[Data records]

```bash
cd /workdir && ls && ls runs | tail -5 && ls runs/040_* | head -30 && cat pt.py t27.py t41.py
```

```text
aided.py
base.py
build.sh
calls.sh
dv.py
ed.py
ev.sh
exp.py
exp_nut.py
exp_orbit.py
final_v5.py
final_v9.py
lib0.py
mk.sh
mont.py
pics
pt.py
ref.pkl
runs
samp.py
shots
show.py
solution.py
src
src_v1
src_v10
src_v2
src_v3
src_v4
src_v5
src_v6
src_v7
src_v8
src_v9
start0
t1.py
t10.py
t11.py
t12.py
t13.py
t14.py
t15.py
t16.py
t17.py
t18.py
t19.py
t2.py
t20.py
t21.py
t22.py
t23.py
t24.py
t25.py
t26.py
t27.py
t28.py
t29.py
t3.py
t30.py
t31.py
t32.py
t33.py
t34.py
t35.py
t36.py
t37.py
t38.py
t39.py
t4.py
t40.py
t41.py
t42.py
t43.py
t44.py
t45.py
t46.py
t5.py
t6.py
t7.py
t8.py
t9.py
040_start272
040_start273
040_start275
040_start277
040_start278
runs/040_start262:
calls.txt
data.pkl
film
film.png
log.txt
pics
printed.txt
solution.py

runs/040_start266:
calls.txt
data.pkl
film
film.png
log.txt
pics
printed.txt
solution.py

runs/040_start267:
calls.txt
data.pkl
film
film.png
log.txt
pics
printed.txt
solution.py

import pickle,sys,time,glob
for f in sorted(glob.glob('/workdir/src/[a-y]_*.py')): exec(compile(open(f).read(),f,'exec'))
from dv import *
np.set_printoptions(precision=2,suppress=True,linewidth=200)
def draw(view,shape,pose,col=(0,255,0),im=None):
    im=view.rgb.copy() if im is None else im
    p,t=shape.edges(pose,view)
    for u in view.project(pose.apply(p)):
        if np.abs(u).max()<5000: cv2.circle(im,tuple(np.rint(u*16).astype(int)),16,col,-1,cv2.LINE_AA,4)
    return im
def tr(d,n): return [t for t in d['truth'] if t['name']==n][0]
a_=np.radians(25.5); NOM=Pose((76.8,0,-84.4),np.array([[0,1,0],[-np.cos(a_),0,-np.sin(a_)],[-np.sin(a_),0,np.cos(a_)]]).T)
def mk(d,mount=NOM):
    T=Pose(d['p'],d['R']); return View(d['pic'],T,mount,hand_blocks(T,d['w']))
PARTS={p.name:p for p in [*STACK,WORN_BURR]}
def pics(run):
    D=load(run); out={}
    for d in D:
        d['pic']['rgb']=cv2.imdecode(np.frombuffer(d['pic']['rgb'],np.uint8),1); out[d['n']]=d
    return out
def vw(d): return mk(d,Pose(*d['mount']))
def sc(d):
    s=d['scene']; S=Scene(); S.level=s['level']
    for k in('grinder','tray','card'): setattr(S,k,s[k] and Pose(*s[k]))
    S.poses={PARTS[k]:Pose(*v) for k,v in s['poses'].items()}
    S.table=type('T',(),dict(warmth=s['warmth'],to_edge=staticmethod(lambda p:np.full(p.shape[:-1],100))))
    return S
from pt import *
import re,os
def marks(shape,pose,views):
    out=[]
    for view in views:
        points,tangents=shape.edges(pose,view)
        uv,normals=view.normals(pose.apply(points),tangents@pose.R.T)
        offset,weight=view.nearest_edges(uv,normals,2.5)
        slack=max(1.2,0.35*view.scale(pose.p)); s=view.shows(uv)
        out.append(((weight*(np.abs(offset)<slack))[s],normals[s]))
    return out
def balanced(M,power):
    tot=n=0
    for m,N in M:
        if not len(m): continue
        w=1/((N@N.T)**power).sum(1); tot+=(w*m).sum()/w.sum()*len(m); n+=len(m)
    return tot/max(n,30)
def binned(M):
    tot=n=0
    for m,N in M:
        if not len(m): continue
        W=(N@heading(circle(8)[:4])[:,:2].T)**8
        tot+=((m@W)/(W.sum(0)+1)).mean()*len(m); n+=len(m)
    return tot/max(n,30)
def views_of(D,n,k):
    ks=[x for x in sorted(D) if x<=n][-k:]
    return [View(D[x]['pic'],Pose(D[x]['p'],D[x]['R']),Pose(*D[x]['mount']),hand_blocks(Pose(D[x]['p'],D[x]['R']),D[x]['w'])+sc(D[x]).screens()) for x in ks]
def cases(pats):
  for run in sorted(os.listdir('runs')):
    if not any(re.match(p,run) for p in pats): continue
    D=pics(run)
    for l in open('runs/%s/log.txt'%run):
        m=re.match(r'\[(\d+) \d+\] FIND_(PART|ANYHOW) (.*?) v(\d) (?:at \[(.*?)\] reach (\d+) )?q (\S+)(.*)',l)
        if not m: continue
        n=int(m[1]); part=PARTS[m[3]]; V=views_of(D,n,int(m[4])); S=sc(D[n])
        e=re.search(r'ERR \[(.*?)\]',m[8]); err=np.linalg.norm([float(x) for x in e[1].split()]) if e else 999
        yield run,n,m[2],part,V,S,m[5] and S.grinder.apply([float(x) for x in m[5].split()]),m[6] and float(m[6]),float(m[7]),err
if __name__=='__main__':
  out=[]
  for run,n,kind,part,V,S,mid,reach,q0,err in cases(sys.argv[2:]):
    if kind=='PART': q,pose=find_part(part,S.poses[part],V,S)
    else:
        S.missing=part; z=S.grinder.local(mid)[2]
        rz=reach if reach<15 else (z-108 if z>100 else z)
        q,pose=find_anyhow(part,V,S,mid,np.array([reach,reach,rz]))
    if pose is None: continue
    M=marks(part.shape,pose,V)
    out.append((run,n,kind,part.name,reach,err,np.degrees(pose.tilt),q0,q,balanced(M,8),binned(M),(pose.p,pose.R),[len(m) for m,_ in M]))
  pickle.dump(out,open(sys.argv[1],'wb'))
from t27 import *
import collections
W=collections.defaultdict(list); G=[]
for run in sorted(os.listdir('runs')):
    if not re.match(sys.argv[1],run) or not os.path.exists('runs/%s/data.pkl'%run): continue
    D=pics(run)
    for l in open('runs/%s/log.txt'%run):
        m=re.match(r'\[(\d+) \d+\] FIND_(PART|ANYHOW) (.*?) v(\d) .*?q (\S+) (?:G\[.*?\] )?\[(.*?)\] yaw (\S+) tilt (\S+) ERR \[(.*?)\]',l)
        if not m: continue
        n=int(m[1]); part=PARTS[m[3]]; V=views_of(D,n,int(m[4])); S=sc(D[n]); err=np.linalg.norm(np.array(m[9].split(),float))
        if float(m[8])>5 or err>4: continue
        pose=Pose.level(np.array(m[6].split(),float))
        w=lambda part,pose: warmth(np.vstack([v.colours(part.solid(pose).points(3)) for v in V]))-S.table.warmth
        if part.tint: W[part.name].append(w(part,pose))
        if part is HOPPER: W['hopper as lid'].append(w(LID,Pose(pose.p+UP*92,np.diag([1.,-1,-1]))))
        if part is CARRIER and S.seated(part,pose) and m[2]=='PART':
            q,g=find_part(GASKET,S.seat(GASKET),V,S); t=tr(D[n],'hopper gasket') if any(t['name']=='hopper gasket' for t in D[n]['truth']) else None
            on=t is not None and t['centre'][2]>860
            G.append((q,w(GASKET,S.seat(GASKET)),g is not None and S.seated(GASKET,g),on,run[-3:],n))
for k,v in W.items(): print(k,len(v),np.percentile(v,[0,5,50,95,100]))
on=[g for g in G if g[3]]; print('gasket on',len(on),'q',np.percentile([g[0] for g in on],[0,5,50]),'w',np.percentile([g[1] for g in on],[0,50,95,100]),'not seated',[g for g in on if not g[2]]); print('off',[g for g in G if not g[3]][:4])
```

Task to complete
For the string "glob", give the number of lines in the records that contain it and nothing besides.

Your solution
2